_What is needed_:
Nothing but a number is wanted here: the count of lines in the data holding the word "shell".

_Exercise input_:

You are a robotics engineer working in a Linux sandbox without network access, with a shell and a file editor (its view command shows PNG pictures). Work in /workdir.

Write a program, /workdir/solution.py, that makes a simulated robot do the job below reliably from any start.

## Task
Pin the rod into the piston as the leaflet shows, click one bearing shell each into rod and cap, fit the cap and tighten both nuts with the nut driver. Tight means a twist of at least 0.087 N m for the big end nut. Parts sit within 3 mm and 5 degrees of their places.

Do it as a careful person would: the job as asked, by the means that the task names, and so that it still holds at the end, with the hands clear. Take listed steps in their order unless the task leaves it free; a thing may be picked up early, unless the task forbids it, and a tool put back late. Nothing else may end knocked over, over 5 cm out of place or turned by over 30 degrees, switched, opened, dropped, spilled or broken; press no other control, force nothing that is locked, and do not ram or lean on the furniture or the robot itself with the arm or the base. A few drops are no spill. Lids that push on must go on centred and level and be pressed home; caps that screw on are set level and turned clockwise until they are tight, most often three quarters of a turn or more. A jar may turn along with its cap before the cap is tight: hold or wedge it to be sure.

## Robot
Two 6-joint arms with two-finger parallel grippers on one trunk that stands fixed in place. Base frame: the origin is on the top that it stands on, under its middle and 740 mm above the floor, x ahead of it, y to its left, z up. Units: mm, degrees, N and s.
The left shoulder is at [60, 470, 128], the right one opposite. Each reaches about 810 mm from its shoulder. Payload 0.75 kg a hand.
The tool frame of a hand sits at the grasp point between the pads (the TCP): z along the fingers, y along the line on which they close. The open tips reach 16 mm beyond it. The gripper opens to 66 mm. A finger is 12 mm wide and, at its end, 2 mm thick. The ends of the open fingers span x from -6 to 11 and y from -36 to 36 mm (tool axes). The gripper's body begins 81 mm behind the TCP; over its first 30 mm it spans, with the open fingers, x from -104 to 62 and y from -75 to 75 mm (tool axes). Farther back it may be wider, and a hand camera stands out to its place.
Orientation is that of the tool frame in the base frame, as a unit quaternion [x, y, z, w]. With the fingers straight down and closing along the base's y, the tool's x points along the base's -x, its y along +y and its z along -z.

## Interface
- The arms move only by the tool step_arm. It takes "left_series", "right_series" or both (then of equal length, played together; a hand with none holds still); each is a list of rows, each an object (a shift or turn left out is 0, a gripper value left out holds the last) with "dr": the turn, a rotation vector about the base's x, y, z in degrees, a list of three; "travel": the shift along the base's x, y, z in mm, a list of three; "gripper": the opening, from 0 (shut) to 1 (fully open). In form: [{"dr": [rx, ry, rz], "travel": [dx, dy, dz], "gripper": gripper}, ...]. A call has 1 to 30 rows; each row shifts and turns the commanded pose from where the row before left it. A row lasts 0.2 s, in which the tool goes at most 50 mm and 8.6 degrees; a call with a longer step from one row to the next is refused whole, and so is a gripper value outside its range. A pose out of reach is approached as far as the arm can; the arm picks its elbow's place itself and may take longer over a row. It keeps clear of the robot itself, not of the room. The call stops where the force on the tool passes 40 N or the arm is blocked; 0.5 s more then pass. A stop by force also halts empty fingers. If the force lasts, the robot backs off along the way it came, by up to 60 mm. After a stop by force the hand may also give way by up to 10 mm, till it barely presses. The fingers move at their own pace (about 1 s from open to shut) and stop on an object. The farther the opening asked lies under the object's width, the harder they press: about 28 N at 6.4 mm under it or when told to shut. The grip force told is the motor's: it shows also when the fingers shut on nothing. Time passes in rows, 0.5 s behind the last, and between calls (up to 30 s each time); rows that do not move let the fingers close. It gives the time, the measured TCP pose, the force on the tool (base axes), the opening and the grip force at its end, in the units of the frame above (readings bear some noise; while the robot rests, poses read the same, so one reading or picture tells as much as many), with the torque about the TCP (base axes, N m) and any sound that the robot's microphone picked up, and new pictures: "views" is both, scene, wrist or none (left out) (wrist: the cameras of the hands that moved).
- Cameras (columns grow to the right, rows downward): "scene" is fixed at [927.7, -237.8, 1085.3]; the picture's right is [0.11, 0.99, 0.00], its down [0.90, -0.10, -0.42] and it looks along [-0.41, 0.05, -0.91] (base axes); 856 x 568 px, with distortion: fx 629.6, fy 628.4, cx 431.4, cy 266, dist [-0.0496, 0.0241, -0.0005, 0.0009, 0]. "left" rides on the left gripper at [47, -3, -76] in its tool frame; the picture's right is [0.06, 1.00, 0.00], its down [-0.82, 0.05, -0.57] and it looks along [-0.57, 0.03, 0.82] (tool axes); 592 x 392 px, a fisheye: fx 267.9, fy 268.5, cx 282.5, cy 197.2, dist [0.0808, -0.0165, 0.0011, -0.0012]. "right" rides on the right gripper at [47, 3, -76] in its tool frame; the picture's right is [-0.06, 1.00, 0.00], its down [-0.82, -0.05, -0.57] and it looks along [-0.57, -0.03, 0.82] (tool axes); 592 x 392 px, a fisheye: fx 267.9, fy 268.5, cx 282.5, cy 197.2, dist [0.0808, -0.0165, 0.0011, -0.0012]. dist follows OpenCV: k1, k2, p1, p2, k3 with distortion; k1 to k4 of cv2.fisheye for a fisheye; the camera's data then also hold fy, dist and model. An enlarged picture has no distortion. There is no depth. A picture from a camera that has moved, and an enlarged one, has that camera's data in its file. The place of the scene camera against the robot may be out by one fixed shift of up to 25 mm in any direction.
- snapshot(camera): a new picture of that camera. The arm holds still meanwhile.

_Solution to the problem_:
2